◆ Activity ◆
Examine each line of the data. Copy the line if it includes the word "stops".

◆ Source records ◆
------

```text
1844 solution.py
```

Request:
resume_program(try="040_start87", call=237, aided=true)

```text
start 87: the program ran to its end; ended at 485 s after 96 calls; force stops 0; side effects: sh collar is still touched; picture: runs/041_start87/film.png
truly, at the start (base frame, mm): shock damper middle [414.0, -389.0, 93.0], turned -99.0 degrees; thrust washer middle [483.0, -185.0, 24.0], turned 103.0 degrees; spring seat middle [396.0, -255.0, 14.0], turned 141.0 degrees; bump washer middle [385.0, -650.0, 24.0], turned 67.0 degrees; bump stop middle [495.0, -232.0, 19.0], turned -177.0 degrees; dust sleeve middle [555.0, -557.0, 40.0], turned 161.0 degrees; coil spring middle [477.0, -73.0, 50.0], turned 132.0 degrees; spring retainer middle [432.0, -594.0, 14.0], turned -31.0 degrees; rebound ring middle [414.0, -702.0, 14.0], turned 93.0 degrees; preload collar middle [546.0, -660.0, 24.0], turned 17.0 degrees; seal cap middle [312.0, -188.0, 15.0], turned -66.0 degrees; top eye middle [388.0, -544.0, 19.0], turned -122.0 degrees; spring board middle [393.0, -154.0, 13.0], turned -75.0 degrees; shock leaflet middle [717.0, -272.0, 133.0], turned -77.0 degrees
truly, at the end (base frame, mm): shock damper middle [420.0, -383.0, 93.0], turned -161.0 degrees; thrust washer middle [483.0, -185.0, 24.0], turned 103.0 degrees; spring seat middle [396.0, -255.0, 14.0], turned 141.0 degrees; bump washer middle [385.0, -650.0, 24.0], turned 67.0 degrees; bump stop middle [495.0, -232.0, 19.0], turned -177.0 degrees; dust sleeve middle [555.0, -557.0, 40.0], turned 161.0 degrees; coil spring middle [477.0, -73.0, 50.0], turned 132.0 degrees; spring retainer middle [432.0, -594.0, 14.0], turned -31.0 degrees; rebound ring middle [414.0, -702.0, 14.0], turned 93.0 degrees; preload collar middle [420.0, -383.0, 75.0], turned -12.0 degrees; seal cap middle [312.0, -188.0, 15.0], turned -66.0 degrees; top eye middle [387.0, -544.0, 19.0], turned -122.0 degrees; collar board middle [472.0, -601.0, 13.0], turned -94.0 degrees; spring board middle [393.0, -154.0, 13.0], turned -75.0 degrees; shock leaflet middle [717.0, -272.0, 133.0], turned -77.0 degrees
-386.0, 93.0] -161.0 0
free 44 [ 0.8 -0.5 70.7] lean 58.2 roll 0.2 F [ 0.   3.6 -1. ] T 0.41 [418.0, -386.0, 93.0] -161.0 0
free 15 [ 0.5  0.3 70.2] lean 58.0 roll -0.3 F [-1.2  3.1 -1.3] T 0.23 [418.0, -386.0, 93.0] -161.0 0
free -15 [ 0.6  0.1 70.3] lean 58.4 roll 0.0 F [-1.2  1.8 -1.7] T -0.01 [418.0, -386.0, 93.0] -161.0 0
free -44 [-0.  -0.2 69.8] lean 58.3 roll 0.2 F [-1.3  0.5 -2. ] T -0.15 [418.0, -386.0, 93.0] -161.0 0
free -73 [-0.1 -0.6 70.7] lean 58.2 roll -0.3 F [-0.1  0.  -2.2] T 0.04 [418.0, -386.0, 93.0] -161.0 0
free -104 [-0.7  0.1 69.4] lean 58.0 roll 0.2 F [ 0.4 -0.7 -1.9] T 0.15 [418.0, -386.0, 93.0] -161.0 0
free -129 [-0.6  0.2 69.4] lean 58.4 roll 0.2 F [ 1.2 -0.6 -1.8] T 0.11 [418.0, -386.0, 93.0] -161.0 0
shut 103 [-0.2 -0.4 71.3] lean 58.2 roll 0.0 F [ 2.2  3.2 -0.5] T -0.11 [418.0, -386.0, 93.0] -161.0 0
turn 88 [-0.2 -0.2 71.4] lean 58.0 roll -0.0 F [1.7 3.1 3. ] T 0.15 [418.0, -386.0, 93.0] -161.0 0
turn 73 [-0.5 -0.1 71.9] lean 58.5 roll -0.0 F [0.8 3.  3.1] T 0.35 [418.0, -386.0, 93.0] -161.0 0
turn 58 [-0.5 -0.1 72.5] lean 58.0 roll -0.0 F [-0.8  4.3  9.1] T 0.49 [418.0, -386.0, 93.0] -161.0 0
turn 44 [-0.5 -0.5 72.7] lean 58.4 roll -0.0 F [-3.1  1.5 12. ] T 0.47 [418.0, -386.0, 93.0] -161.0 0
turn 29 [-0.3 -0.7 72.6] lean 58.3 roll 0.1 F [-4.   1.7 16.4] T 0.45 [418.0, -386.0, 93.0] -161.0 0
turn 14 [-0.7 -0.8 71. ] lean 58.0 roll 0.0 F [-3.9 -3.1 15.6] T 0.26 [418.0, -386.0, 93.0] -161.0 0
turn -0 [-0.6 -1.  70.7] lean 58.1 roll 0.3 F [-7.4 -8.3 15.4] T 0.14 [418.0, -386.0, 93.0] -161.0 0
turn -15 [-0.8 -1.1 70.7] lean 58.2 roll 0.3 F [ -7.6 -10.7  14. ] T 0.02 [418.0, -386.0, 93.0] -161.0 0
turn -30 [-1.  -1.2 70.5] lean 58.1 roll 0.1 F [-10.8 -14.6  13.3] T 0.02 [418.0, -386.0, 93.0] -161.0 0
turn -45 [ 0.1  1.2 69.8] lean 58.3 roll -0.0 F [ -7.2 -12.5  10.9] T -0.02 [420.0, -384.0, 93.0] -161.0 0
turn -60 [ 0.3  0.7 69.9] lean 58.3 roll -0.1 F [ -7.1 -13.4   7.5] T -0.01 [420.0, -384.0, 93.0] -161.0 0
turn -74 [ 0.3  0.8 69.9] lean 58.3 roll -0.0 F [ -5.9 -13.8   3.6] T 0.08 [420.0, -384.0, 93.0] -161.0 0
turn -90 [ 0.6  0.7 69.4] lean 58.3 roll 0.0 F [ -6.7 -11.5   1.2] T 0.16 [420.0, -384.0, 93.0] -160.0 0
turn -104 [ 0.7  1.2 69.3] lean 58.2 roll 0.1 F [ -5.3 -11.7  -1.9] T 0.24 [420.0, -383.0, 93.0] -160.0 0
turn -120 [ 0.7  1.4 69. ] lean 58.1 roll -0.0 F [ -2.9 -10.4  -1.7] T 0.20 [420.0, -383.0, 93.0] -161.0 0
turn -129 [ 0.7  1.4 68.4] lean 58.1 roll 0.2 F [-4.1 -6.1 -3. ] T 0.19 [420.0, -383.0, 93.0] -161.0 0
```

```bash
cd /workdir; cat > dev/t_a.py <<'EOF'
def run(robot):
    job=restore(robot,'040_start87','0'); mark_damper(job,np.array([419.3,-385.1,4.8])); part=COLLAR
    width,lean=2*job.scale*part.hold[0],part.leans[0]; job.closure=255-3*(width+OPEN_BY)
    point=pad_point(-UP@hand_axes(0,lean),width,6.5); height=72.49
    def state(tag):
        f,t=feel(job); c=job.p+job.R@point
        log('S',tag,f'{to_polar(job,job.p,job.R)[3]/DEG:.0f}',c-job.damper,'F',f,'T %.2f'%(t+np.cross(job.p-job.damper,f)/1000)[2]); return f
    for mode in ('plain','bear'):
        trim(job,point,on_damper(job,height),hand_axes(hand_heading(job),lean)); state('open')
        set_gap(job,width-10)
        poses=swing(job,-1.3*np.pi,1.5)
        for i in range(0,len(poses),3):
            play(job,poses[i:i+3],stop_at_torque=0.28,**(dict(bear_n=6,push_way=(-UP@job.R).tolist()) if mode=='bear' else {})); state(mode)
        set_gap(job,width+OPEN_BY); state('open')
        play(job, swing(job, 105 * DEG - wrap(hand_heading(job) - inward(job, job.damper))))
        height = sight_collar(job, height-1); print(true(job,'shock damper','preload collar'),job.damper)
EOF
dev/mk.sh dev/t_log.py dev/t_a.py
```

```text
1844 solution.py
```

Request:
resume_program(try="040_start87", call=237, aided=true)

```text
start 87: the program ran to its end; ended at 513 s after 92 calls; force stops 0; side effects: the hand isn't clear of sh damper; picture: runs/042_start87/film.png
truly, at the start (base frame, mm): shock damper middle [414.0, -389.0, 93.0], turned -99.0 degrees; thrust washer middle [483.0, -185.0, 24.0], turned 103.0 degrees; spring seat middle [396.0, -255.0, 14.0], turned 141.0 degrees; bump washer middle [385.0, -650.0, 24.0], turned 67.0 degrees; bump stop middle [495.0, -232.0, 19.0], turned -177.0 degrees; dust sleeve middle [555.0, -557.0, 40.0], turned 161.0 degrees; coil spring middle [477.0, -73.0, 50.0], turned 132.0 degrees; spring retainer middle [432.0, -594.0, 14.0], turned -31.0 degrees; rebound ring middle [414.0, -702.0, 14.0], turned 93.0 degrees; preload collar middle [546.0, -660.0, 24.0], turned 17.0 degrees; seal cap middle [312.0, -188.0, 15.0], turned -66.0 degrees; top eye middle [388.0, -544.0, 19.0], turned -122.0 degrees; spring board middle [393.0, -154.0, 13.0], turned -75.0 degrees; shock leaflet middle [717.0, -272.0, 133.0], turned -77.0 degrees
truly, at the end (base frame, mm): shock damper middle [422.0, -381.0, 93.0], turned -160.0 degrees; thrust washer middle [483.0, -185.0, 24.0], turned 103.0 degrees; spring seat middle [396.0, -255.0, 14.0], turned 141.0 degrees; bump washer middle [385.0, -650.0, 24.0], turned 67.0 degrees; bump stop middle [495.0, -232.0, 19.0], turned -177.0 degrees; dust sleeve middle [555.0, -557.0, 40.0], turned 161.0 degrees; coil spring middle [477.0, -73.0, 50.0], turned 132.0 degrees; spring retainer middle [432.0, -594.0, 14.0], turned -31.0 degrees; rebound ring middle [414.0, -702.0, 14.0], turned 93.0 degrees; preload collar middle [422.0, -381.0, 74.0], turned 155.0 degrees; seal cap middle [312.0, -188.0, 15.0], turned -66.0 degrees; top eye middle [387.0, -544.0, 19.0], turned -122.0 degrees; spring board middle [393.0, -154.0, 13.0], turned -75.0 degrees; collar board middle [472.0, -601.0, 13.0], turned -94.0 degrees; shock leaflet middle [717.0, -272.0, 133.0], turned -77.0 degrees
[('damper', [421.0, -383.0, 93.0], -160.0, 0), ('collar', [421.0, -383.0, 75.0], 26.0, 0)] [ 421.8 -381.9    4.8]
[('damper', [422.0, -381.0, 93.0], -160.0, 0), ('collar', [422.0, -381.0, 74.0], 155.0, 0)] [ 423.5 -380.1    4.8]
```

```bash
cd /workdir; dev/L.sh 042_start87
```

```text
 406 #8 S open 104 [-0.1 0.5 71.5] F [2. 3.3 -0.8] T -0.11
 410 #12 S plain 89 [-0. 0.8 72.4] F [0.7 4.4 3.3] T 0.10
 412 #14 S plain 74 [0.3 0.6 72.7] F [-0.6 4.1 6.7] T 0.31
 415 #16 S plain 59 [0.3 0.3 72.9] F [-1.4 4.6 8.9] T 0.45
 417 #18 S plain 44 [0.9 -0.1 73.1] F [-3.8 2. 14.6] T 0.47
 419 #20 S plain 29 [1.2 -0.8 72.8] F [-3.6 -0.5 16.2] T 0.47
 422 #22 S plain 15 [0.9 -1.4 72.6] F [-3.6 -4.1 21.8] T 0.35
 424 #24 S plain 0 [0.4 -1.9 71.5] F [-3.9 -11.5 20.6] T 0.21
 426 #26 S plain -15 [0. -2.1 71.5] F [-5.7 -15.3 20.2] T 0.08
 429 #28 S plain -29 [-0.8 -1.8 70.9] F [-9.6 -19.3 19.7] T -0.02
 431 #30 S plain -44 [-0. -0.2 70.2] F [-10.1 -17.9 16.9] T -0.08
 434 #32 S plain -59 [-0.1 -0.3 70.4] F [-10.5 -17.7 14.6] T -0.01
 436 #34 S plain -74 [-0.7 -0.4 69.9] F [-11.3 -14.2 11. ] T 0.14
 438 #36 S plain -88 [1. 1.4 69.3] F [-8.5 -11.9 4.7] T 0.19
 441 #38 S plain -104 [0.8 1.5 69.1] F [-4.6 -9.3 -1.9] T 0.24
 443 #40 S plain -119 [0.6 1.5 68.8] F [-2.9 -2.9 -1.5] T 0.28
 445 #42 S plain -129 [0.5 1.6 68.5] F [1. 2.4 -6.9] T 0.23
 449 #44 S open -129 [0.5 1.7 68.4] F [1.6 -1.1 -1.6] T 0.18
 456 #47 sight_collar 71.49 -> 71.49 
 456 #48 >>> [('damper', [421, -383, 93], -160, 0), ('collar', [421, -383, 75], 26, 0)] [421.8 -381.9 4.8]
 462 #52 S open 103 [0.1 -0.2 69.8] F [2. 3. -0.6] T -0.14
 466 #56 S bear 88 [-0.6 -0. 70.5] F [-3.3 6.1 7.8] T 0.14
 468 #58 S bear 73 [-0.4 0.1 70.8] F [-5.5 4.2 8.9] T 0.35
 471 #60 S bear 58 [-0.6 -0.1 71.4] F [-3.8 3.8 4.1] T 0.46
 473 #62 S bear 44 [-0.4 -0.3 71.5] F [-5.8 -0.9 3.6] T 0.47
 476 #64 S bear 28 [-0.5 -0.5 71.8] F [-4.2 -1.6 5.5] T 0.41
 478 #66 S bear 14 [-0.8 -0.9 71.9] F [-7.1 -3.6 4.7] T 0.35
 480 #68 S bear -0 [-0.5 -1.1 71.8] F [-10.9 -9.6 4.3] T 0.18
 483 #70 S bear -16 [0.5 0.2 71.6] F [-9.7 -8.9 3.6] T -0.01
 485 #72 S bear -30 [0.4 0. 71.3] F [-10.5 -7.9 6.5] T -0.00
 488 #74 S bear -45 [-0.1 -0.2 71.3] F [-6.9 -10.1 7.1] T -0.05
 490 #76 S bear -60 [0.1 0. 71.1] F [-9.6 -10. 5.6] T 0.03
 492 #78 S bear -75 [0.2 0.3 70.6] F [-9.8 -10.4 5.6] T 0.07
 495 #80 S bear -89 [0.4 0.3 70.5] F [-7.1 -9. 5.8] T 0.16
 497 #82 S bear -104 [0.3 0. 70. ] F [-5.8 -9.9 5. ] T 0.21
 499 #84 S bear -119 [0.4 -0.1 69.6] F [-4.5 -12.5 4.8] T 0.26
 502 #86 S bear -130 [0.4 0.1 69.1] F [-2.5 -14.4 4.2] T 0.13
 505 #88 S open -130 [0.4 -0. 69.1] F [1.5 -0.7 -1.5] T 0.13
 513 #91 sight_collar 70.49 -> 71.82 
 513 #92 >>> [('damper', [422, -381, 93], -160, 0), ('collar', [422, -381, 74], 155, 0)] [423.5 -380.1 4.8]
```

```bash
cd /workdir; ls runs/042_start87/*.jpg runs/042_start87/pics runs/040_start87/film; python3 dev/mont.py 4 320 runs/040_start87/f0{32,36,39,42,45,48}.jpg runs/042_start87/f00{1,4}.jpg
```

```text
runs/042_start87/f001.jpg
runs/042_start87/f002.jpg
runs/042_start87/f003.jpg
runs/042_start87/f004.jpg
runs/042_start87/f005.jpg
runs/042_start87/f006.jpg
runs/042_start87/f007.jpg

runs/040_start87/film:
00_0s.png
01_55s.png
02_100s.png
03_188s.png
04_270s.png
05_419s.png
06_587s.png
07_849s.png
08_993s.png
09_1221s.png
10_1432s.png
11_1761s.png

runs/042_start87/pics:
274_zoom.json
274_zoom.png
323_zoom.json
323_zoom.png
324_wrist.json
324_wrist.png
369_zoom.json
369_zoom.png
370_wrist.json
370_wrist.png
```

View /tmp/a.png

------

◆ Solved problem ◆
start 87: the program ran to its end; ended at 485 s after 96 calls; force stops 0; side effects: sh collar is still touched; picture: runs/041_start87/film.png
start 87: the program ran to its end; ended at 513 s after 92 calls; force stops 0; side effects: the hand isn't clear of sh damper; picture: runs/042_start87/film.png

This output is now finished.